Sanitation Situation
Less than half of the households here have pit latrines which are made of wood floors, polyethylene or mud walls, banana leaf roofs and doors made of old bedsheets or old iron sheeting. They are often rickety structures that offer little privacy, and become unsafe after years of use. The wood floors cannot be easily cleaned and end up decaying to the point of collapsing – oftentimes while in use. The fear of this happening often causes many potential users to seek privacy amongst bushes or behind buildings instead.
Some households have dish racks and clotheslines, although most are of a rudimentary nature. Many people heap up their solid garbage and allow it to decompose in their kitchen gardens. Few know about composting, and none of the households have hand-washing stations.
This is about to change!
Plans: Hygiene and Sanitation Training
Community members will participate in a 2-day hygiene and sanitation training.
This training will ensure participants are no longer ignorant about healthy practices and their importance.
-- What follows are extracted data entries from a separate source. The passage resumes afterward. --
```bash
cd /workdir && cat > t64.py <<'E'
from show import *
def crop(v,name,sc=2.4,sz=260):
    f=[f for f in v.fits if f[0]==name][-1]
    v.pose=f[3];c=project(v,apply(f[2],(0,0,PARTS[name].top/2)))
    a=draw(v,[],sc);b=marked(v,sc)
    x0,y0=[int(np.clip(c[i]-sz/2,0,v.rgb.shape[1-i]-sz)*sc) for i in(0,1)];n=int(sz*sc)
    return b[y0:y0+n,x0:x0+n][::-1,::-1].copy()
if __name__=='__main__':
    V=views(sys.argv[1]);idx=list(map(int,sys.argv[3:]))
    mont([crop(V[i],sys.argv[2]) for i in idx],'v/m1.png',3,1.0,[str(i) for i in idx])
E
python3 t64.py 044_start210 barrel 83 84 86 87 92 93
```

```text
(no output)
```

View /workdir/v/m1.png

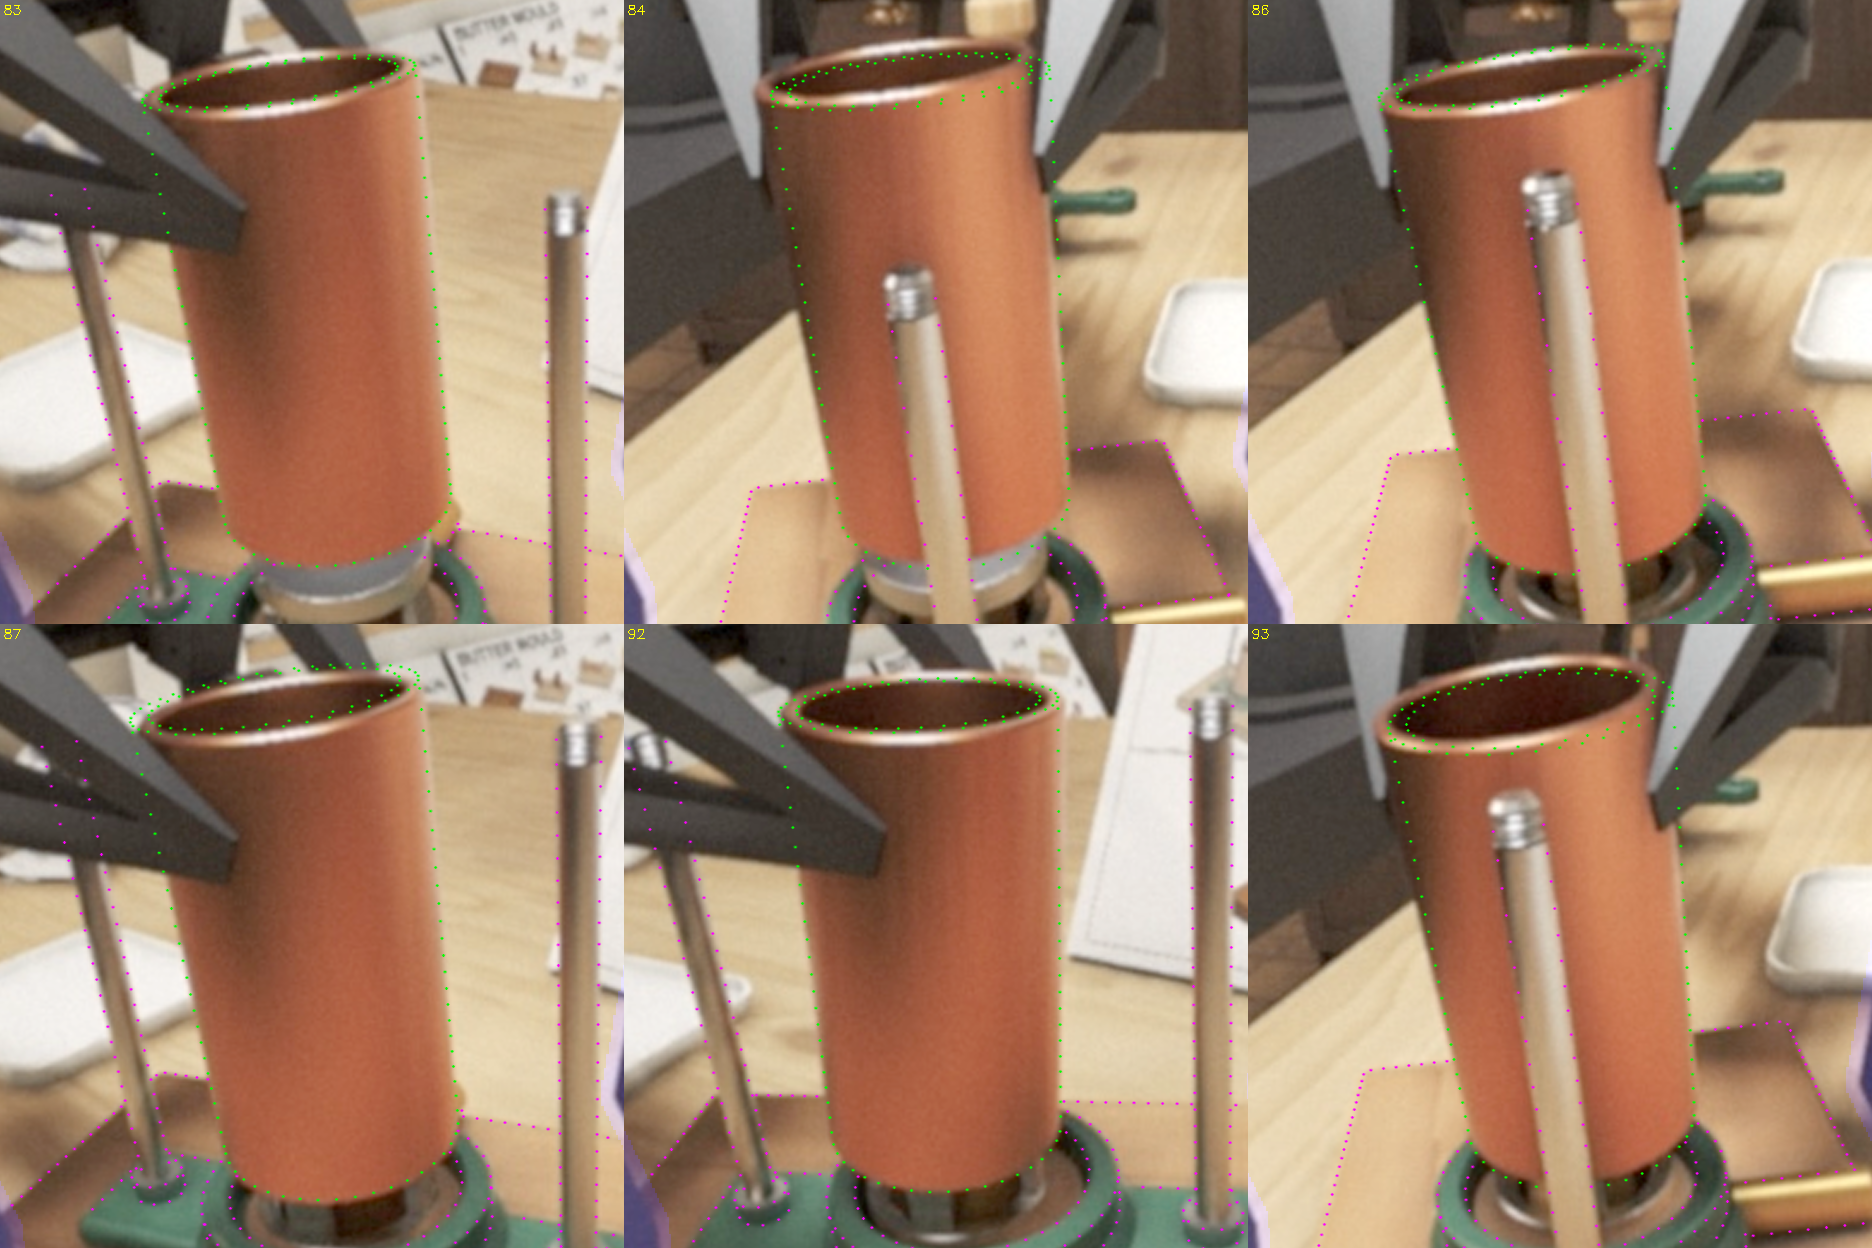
The facilitator plans to use PHAST (Participatory Hygiene and Sanitation Transformation), CLTS (Community-Led Total Sanitation), ABCD (Asset-Based Community Development), group discussions, handouts and demonstrations at the spring. The training objectives specific to this community include: To empower the community to be able to protect, preserve and manage water resources in the community; To mobilize the community to attain “open-defecation-free” status; To enable people to practice good environmental hygiene and ultimately to enable the community to continually have access to safe, adequate and clean water.
Plans: Sanitation Platforms
On the final day of training, the Luyeshe Village members will select five of their families to benefit from new latrines. The five families must prepare by sinking a 2’ x 3’ pit over which our concrete sanitation platforms will be placed. When that new floor is installed, they will build a superstructure over it according to their means. Selecting five of the neediest families will help decrease open defecation, protecting the entire community from this dangerous contamination.
Plans: Spring Protection
The spring was identified during one of our routine monitoring visits to Matsakha Primary School, which benefited from 30,000-liter rainwater collection tank. We visited the spring for ourselves and found it viable for protection because it has a good discharge rate, serves more than 350 people, and does not dry up at all during the year.
The community will provide local materials such as: ballast, bricks, hardcore, clean sand and poles for fencing. Community members will participate in spring construction by providing unskilled labour to fence off the spring and plant the grass around it, supervise and monitor the progress of the construction work, and feed and house our artisan.
This community is ready for a new chapter of life that will begin once Simwa Spring is protected to provide adequate clean water.